Springs are for higher rpm stability tho, I have everything balanced to 10k. I'd like to be able to rev it to factory redline without worrying about valve spring issues.
I am 100% positive what was considered valve bounce by the dual valve spring advocator was actually turbo and boost control related not valve float related. If the intake valves where getting held opened by boost pressure near redline it would make the same tapping noise or worse than you are experiencing now.
I wouldn't really call 6250 rpm higher rpm.
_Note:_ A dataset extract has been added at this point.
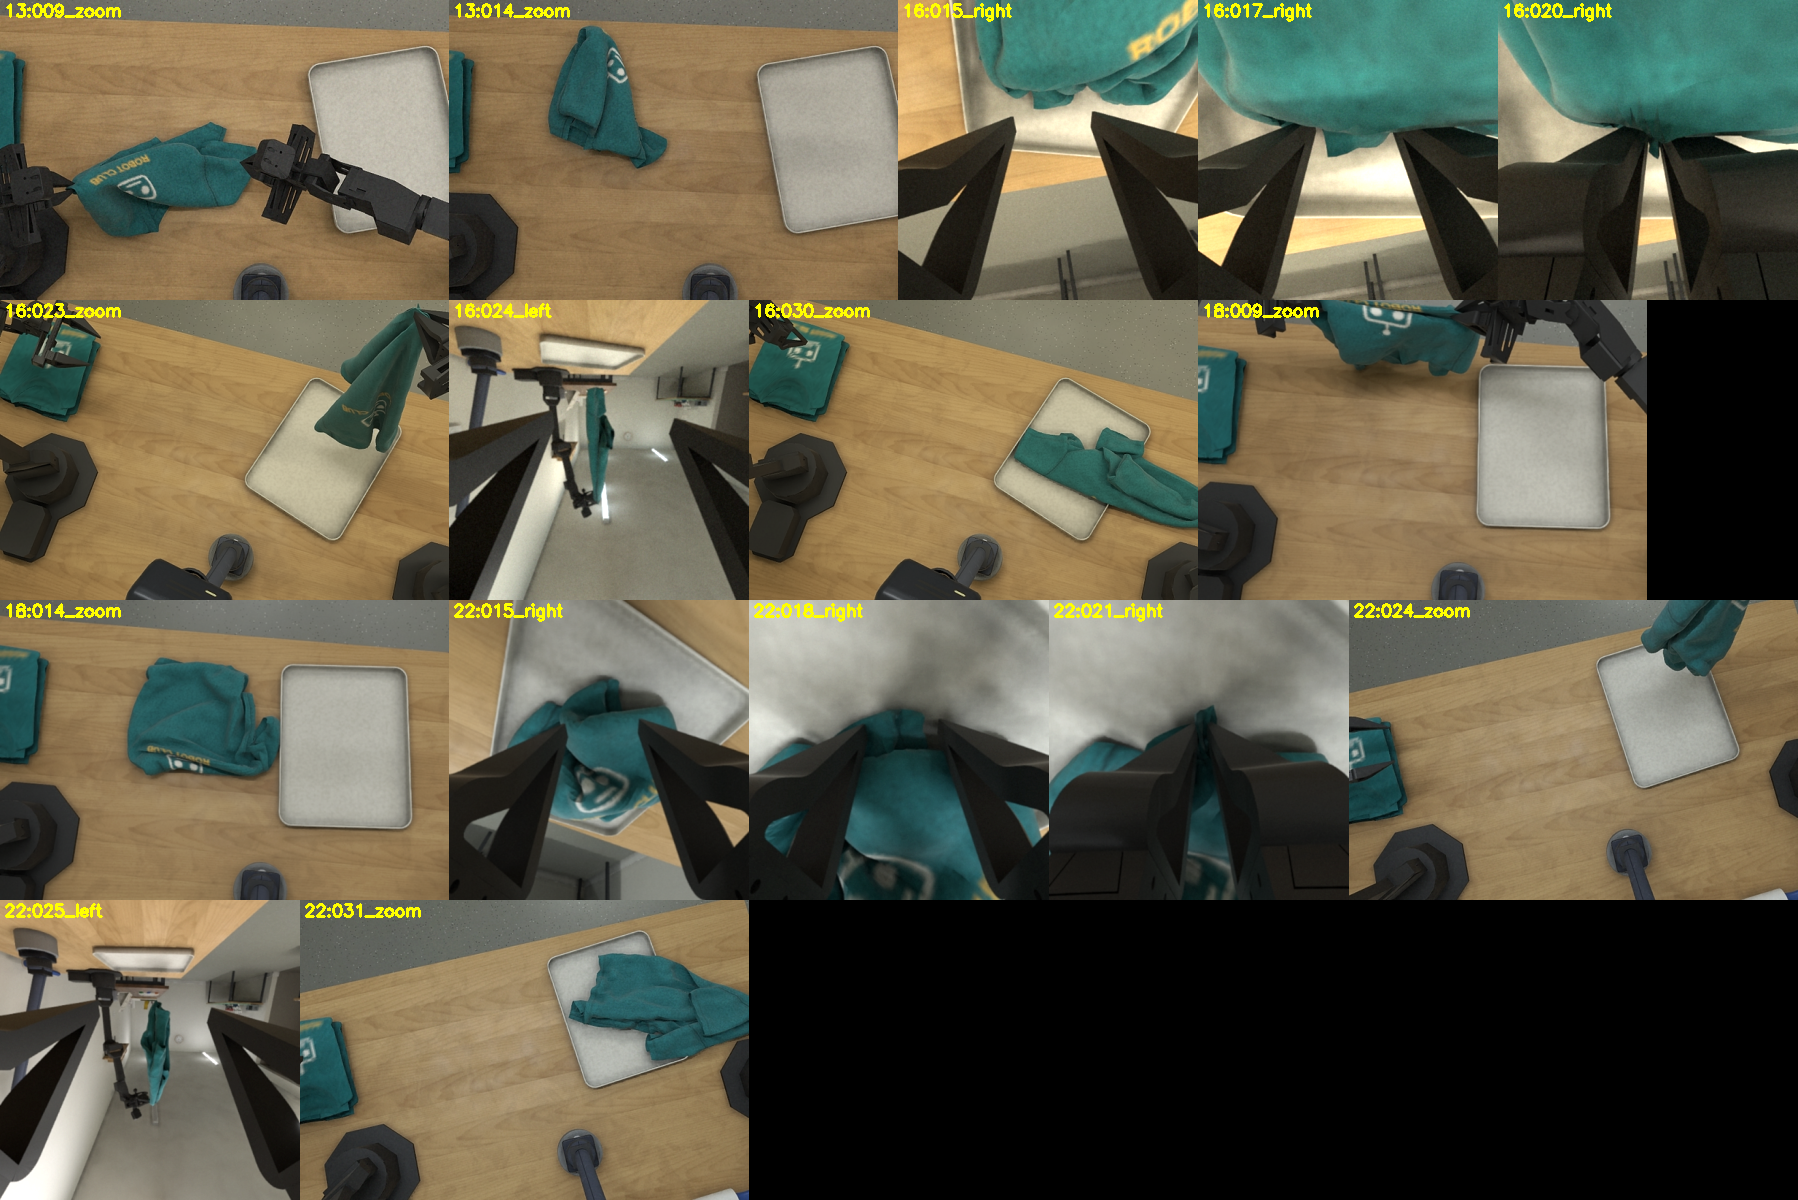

If you are planning anything close to 10 000rpm remember these engines have a longer stroke than bore and unlike 90% of 2l 16v 4 cylinder engines it makes low end power and torque or it breathes well at low rpm, short intake manifolds and short stroke blocks breath better at higher rpm.
Your options for a turbo that will breathe to that high will spool around 6500rpm or would require variable trim housings on the compressor and impeller sides.
The F2T gearbox has pretty tall gears and even then, try shifting 1st, 2nd, 3rd and 4th at redline and note at what RPM you land, I have done the math but im not looking it up right now, it's above 4000rpm so from gear to gear you get about 2200rpm to accelerate with and need to shift. It doesn't matter where in the rpm band that 2200 rpm are (gear ratios are fixed) as long as it pulls the hardest for those 2200rpm it will be it's fastest.
Tall gears take torque to accelerate not horsepower.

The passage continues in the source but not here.